The ending is satisfying. No spoilers here. Leading up to it, I wondered strongly how it could possibly be okay. A cheesy sort of "Surprise, everything's okay!" twist? An artsy ending with no resolution? Bleak and horrible, unbearable and unendurable in its condemnation of hope? None of these. Hopeful, and triumphant. Like I said, satisfying.
This author made me genuinely care about characters in a genre I hate, twice. Not sure I can forgive him for that. But I sure as hell am gonna pick up that next zombie book of his, The Dark Knight. I'm even paying money for it, for zombie trash. I'm not sure how to feel about that. But I've trusted him this far, may as well finish the ride. Maybe I'll hate this one and be free to loathe the genre again.

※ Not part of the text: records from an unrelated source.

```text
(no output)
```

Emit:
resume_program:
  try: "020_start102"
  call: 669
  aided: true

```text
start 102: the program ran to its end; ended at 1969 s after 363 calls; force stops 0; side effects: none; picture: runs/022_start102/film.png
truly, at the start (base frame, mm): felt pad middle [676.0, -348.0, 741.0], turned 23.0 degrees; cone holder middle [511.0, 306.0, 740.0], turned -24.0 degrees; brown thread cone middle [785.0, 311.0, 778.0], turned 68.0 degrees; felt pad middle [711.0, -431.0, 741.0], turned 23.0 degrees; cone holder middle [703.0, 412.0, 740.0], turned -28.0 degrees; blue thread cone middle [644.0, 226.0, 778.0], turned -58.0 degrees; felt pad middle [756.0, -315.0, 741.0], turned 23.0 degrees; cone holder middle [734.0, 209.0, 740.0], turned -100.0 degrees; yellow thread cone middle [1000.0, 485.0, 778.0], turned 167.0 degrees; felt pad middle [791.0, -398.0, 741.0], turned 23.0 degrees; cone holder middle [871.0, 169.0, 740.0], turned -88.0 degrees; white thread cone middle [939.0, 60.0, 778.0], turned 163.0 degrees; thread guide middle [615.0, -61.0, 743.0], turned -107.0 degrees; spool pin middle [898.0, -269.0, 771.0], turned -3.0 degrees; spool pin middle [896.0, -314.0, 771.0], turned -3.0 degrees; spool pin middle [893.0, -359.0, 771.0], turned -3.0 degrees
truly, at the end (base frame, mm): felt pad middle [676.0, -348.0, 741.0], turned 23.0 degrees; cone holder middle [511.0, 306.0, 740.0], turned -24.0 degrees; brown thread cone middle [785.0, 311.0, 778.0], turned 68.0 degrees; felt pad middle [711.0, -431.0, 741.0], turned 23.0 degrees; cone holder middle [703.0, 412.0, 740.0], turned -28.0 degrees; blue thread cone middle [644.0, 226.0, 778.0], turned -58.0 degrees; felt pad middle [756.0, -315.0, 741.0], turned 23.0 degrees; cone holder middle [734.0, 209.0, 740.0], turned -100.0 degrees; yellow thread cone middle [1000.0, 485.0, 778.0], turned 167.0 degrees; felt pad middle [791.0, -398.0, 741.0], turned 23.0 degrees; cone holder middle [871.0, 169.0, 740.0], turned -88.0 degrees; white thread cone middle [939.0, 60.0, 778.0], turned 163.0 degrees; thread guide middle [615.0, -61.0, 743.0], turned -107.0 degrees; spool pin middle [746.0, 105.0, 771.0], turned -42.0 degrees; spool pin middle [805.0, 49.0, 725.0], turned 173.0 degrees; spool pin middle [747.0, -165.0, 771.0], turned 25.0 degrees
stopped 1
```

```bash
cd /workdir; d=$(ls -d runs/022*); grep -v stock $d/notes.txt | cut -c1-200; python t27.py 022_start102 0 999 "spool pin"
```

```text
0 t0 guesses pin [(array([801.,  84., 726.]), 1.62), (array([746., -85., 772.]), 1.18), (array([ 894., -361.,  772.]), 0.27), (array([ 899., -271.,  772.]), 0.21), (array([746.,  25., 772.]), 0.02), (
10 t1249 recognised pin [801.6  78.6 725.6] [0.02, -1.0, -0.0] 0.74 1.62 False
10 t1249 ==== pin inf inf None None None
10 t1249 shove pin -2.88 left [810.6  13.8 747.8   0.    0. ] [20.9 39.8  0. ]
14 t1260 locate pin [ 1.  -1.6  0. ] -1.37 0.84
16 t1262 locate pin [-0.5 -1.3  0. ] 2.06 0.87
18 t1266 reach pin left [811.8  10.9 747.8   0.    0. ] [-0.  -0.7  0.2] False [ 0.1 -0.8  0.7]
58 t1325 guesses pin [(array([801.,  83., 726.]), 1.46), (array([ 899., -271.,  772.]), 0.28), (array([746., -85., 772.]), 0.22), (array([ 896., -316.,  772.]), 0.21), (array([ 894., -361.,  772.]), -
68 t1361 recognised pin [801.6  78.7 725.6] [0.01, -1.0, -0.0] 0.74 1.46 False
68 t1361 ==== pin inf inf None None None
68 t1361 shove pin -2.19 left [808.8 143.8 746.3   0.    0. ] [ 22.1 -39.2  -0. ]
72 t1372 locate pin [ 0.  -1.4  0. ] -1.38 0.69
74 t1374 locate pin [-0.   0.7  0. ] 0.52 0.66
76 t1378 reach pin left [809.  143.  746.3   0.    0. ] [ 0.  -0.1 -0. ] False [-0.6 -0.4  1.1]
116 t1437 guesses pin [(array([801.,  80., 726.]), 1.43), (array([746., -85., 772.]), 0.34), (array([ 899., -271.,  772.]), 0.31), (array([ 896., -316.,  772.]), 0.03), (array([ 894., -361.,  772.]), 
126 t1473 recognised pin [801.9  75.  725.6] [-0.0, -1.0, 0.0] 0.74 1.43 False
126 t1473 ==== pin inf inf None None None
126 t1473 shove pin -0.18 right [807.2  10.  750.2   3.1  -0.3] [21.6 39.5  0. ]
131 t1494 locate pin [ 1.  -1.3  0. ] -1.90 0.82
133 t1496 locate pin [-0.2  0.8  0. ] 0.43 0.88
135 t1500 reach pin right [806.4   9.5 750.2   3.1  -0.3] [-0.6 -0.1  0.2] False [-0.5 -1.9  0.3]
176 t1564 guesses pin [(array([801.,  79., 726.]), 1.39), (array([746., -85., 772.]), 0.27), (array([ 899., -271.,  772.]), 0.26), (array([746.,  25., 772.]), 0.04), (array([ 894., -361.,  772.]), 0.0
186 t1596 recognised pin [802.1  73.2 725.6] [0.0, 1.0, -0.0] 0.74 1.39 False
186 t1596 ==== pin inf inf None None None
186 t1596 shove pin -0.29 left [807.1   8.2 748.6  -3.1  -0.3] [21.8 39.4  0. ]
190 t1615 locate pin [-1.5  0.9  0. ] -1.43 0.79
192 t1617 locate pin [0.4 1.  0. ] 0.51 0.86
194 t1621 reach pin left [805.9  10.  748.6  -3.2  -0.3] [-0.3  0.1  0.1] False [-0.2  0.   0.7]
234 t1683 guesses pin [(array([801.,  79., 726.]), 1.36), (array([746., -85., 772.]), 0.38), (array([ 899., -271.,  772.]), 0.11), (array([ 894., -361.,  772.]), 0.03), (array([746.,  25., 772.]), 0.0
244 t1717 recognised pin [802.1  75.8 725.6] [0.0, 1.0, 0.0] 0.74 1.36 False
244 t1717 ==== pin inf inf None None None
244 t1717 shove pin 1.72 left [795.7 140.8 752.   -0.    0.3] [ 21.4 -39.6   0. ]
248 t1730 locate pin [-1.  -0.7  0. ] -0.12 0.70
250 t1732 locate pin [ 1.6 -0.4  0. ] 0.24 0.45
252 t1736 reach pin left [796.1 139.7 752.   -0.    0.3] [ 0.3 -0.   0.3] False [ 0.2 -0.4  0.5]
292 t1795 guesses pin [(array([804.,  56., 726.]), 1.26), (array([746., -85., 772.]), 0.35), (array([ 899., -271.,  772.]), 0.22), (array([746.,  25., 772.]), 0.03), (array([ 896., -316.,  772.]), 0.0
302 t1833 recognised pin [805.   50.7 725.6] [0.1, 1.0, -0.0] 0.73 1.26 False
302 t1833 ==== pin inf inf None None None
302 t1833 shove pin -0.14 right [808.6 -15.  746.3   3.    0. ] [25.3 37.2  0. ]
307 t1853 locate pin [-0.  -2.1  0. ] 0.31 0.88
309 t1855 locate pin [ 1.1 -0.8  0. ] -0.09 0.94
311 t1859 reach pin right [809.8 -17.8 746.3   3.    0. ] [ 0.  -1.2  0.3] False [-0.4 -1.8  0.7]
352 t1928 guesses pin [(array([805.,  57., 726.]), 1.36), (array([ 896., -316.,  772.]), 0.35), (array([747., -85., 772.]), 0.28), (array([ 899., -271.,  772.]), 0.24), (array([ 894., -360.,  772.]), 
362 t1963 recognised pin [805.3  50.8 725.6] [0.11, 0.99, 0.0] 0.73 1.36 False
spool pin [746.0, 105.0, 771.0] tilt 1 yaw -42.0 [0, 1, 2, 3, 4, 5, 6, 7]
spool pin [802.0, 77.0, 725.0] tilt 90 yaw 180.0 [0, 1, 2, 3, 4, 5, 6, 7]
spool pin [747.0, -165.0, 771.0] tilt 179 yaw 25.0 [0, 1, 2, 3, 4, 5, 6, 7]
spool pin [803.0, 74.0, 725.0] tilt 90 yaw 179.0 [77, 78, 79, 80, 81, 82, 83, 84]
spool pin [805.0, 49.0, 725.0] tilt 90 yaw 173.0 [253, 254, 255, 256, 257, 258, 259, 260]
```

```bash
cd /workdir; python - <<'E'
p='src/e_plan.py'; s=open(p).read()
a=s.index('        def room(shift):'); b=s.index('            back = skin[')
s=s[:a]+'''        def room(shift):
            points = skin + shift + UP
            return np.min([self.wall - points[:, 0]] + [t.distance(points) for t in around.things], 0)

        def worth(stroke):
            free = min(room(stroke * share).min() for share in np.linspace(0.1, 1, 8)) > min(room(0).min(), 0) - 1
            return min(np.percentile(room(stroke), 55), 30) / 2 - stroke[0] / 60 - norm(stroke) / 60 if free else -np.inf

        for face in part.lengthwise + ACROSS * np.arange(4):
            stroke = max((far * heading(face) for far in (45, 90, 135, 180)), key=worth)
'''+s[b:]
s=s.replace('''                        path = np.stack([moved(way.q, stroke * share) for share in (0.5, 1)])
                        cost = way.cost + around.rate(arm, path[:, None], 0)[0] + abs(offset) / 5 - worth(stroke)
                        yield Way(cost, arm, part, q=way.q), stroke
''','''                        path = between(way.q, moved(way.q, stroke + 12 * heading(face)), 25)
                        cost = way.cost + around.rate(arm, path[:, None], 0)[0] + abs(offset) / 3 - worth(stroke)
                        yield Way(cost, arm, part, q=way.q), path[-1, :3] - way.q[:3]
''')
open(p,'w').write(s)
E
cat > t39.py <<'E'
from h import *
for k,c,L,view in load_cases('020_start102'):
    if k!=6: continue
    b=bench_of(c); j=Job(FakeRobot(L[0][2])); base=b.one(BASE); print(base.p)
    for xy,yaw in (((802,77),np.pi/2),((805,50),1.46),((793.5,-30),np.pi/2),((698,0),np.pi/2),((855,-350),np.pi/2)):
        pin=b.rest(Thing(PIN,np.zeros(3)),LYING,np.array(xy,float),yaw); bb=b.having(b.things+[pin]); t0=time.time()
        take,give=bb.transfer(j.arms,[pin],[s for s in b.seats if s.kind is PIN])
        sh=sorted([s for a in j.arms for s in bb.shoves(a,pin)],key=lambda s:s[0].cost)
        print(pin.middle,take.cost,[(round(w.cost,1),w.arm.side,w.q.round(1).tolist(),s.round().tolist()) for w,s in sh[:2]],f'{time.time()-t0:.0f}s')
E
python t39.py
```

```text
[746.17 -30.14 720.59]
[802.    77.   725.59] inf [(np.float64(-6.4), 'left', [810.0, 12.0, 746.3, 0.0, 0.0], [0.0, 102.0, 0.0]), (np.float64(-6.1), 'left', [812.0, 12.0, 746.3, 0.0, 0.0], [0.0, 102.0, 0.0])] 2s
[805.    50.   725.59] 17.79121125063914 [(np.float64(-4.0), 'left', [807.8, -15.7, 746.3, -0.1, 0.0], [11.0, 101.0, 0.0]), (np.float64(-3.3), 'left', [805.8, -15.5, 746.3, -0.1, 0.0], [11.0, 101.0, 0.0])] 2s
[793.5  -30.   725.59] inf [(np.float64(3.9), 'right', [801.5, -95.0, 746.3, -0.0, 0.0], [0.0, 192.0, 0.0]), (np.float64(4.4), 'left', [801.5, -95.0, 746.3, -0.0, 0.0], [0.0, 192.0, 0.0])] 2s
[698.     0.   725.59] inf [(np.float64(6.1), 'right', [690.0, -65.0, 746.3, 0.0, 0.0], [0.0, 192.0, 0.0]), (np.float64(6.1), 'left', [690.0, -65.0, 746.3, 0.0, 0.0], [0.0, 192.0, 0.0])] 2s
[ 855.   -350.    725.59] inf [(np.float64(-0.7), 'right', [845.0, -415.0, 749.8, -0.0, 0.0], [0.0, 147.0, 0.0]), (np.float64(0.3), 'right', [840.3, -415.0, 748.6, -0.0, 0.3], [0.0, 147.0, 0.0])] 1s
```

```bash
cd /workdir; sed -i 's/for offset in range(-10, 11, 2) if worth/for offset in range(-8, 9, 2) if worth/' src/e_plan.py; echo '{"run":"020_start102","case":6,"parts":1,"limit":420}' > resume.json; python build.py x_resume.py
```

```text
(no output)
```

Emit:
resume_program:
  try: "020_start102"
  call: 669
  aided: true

Complete zombie apocalypse tale told ex post facto in three acts by voice, journal and interview relating what essentially becomes a twisted love story. Plight of woman was told in jarring fashion speaking into a cell phone, running for her life while medicating with large quantities of booze evidenced by passages like, "(Male Voice) Floor it! Straight into the mall! (Explosion) (Chain Gun) VOICE MEMO 26 Jason, we're inside the mall now,,," Jason himself has a harrowing if exhaustive encounter with the dead written in journal fashion as he climbs the tower to evade becoming a victim to cannibals, later taking a train cross country while loosing members of his army escort one by one and climaxing in an all-out desperate attempt to stop a wave of zombies headed their way in California (Loved the passage "Could you read this and tell me if I deserve to die?") Finishes with a flourish (not going to say how less I spoil it) but let's just say I'll never think about Sam Cooke's song "Wonderful World" in the same way after reading this book. Very good read and I did enjoy!